Inter-Species Love - The Legal Kind
Want to see some amazing videos of animals expressing love and communicating with humans affectionately?
A swan giving a hug with her neck..
A dolphin asking for help to remove a fishing hook..
An elephant who laid by the grave of her human companion who had shared their entire lives together, the elephant never got up and starved to death from grief...
This shows that love and relationship is not restricted to our species, that compassion can be shared with others and this relationship is deep and can have a profound effect!
Understanding
We already know the love and understanding we share with dogs and cats and other "pets''. These 'animals', and other living and loving beings we share this planet with, are just as sentient as we are!
For those who care to, we are able to communicate and share love across species.
This woman is able to communicate with a black panther! Don't believe me? Watch the video...
Religious texts reference a time when humans shared this earth equally with animals and were able to communicate openly with them. I believe this was only pre-language as we know it; and we are able to communicate on a non-language level still, just as you're certain you can communicate with your pets (you can).
We can communicate with all other life! Sometimes it requires another language, sometimes a different perspective, dimension or paradigm; or sometimes gestures, images, or emotion; however, the outcome is always the same, a connection.
The feeling of sharing my life experiences with other sentient beings is immensely satisfying. I spent just under an hour swimming freely with wild dolphins and it was one of the most transcending experiences I have ever had!
My Radical Perspective Shift
I was walking around the markets in Thailand and as I walked through the meat section in the coastal market I came across carcass after carcass of ducks, pigs, sharks, eels, chicken feet, cow hoof, sting ray, you name it... all manner of life! The smell was horrendous. In the corner there was a section (probably just for tourists) of live animals locked in cages and small aquariums, frogs piles 3 layers high rotting alive, eels laying over top, turtles in cages no bigger than their shell, birds stuck flightless. With a sign above them:
"Pay to free the animals - brings good luck."
Now, to those of you who are disgusted, living in the western world, and thinking:
"Only in Asia would they treat animals this way!"
I'll just say. In Asia it's just a little more truthful, in the west, the tortures and atrocities take place in massive factories and farming operations, no different than the situation I described here.

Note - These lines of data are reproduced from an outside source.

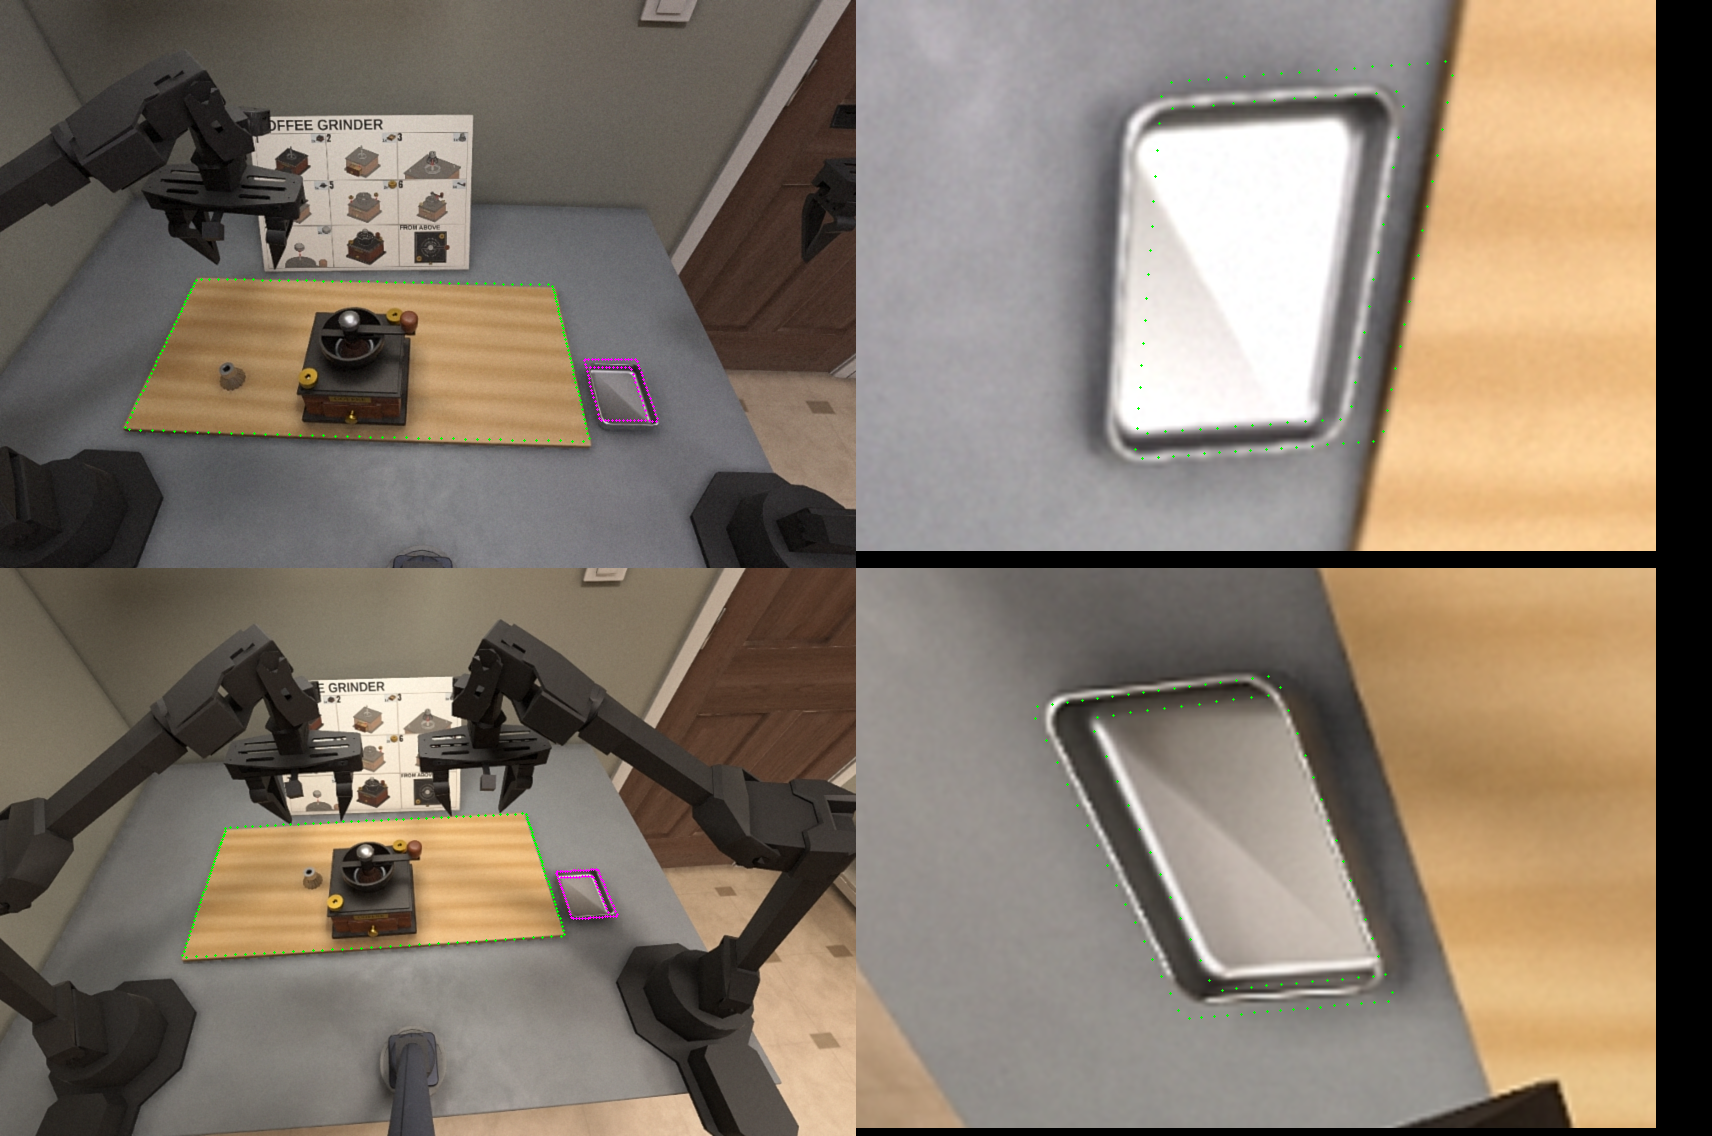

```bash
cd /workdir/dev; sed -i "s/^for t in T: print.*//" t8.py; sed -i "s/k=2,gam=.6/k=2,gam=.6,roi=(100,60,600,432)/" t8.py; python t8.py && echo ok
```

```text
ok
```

I mean, for Thanksgiving we have this weird thing where we stick a chicken carcass inside the hollowed out body of a duck carcass and shove that inside the hollowed out body of a turkey carcass and cover it in dead pig slices, we call this a delicacy...
This thought carried a bit further, I believe in the concept:
"As above, so below. As within, so without."
On one level it means that how we interact with the world around us, in turn, affects the way the world interacts with us, a sort of universal mirroring. As I walked through that market, not only witnessing the disrespect towards an animal life I saw a blatant disrespect toward human life, as humans were doing horrendous things to ourselves and each other.
"Farms"
Never has this phrase rang so true to me.
Maybe, we humans are suffering because all we eat is suffering...
I found a modicum of understanding in the way human life is being treated in such a way as well, where we spend our lives pent up, our talents wasted, creativity and freedoms lost and began to wonder:
Is this a parallel to the way we treat other life forms? Have we enslaved ourselves the same way we have attempted to enslave our natural world?
Maybe we're able to justify treating other life this way because we're treating ourselves this way?
Just a bit deeper. Many (vegan) agricultural operations are just the same. Where we plant rows and rows of monocrops, the situation for the plants is no better than the animals, tortured, poisoned, segragated and crowded...
Hunted to Extiction
Over 322 beautiful species have gone extinct from humans, mainly from hunting, how many more will follow?
At any rate, I have been tinkering back and forth with being vegetarian/vegan and slowly cutting out different animal/meat sources the last few years, mostly for ethical, financial, ecological and personal health reasons; but now I believe I found an existential reason for avoiding this old practice.
Anyways, thought I'd share an 'ah ha' moment I had recently!
What are your thoughts on this, I would love to hear them?